Four on the Floor: Electronic Labels

Sound the victory gong: Britt and Amanda Brown have finally reclaimed their living quarters. After years of running the gutsy underground label Not Not Fun out of their Eagle Rock apartment in Los Angeles, where inventory clogged the arteries and overtook space like some kind of vinyl kudzu, the husband and wife team have relocated to a house in nearby Highland Park that’s equipped with a proper office. The perimeter of their new dining room is neatly lined with shelves of records and cassettes from their personal, rather than business, stash. And when your home life and work life overlap as much as the Browns’ do, it’s psychically liberating to have spaces designated for each. Helpful, too, since in the past year, they’ve added a dance imprint, 100% Silk, to their already staggering workload.

It is hideous but kind of tempting to describe the Browns as a power couple for LA’s eastside music scene, although the term implies a calculation and concern for coronation that’s totally at odds with their vibe in person: gregarious and thoughtful, with stabs of verbal flamboyance. Maybe a better way to put it is that their creative bona fides have earned them tastemaker status here: She co-founded Pocahaunted with Bethany Cosentino of Best Coast; he’s a vet of drone duo Robedoor; together, with Nick Malkin, they continue to spin webs of gothic psychedelia under the name LA Vampires. Being in bands is important, but since starting Not Not Fun seven years ago, the label stuff has become their true work.

The idea for 100% Silk came out of a desire to push that work even further. There was plenty of psych-rock, garage and noise floating around the NNF world, but Amanda became curious about stuff she loved that she wasn’t hearing much of: hip-hop, dance and R&B. “These are things that, for a long time, you could put out giant welcoming signs and you wouldn’t get those demos,” she says. “And as people are starting to listen to more electronic music over the past couple of years and have gotten more into beats, I thought the day was going to come when we were going to start seeing dance music, that we were going to start getting demos of people being forward-thinking and outside of that normal underground box.” To usher it in she tossed out the thought of launching a dance-specific offshoot of NNF. “I love all Amanda’s ideas, but I was just like, we’re already so busy with our own music and Not Not Fun that it seems like the last thing we need. But I’d also seen the same thing, that friends of ours have been evolving into different realms and working on things that were more overtly dancey. And right away I could see it was a good idea,” Britt says.

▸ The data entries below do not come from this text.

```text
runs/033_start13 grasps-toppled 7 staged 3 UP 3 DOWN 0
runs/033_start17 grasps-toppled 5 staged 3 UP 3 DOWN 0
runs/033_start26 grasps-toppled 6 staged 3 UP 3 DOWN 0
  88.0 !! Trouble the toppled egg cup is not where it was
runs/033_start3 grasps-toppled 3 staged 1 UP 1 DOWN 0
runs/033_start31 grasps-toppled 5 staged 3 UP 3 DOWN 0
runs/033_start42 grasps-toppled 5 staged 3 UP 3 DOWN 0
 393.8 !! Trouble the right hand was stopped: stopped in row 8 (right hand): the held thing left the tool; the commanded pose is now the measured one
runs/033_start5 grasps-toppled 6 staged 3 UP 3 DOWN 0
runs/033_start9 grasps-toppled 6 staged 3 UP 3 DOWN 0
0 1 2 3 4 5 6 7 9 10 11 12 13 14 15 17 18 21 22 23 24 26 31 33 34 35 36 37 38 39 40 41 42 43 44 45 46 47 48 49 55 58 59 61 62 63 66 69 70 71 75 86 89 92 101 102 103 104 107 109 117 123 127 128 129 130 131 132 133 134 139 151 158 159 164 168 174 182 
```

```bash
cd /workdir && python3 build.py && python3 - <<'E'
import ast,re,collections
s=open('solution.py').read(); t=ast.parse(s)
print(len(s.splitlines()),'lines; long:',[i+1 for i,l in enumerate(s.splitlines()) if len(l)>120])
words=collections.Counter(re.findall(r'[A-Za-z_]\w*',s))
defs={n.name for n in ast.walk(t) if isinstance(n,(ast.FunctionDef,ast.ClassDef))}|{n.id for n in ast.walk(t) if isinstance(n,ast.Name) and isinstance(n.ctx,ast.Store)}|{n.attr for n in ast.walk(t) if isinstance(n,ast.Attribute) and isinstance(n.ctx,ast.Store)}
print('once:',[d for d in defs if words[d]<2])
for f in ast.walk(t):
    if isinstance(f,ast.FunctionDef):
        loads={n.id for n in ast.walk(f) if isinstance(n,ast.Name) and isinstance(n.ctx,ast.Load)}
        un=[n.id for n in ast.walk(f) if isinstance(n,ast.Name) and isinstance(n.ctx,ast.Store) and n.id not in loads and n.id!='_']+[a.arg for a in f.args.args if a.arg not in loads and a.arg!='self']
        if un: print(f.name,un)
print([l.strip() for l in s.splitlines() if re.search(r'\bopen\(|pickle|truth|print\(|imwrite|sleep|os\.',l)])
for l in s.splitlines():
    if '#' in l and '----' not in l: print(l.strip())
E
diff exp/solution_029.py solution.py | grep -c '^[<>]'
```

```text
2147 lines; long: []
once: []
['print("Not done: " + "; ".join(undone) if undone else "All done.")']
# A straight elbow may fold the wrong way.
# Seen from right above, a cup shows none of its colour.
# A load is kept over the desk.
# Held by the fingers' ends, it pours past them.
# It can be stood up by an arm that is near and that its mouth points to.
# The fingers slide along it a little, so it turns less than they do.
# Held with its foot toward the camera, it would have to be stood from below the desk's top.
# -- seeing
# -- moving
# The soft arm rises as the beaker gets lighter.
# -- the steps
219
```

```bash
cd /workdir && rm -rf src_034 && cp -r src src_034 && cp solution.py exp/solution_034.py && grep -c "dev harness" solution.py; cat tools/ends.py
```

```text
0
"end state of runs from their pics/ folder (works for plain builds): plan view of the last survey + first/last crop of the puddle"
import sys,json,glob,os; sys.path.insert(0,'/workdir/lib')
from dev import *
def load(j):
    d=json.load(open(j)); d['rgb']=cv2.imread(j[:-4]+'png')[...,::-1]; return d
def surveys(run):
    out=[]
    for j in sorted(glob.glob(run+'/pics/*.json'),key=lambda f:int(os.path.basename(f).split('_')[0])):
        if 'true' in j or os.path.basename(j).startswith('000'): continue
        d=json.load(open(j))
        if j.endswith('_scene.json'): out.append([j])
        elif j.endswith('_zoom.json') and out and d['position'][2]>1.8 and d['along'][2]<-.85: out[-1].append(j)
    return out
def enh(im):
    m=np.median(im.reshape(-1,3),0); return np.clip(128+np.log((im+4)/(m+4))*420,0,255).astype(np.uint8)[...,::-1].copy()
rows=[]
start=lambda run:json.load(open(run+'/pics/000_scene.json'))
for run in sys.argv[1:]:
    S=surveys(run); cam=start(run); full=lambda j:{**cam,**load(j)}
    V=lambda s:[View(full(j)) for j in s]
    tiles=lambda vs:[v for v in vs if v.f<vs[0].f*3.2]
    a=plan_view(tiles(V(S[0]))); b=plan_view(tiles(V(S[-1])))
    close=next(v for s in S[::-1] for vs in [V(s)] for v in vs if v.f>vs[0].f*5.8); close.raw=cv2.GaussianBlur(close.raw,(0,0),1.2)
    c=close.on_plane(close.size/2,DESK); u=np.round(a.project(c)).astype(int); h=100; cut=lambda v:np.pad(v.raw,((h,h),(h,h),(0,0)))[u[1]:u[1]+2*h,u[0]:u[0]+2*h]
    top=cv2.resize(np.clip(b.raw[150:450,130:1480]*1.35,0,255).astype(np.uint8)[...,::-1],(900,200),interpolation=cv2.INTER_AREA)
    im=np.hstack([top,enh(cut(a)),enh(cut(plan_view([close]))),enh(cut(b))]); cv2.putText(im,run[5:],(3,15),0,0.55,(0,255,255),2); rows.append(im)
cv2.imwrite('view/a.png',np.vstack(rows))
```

Since January 2011, Silk has averaged two 12-inches every other month (“I think staying active is the best press you could ever do for your label,” Britt says), starting with Ital’s Theme by Daniel Martin-McCormick bka Ital, and Muddy Tracks by The Deeep. Newer releases range from libidinous and bent Ace of Bassy stuff courtesy of London-by-way-of-Estonia’s Maria Minerva to the glamorous retro-futurist experiments of Pharaohs, but the unifying aesthetic, Amanda explains, is a kind of groovy decadence—
total luxury material, as the name suggests. Interestingly, most Silk artists function as well a la carte as they do in the club. “A lot of the early Silk releases were supposed to ride that line of being influenced by dance music and culture, and not supposed to not function as that, but also sideways. I was saying the other day that a lot of the really good stuff to me sounds like krautrock: artsy and hypnotic,” says Britt, who, unlike his wife, did not grow up with any particular soft spot for the high BPMs.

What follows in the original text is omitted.